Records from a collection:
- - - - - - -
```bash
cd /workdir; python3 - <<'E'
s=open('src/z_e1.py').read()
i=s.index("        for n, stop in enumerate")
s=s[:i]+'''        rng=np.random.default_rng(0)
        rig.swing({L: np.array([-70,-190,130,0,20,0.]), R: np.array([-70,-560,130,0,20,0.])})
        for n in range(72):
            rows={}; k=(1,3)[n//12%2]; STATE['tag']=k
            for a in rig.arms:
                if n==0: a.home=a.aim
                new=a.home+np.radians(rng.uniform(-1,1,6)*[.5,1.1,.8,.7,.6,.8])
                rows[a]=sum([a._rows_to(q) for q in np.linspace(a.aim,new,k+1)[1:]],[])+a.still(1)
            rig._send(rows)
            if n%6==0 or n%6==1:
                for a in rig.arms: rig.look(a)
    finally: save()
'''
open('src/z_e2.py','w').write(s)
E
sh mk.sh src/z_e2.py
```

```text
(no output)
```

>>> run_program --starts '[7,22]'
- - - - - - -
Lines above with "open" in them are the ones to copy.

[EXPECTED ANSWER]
s=open('src/z_e1.py').read()
open('src/z_e2.py','w').write(s)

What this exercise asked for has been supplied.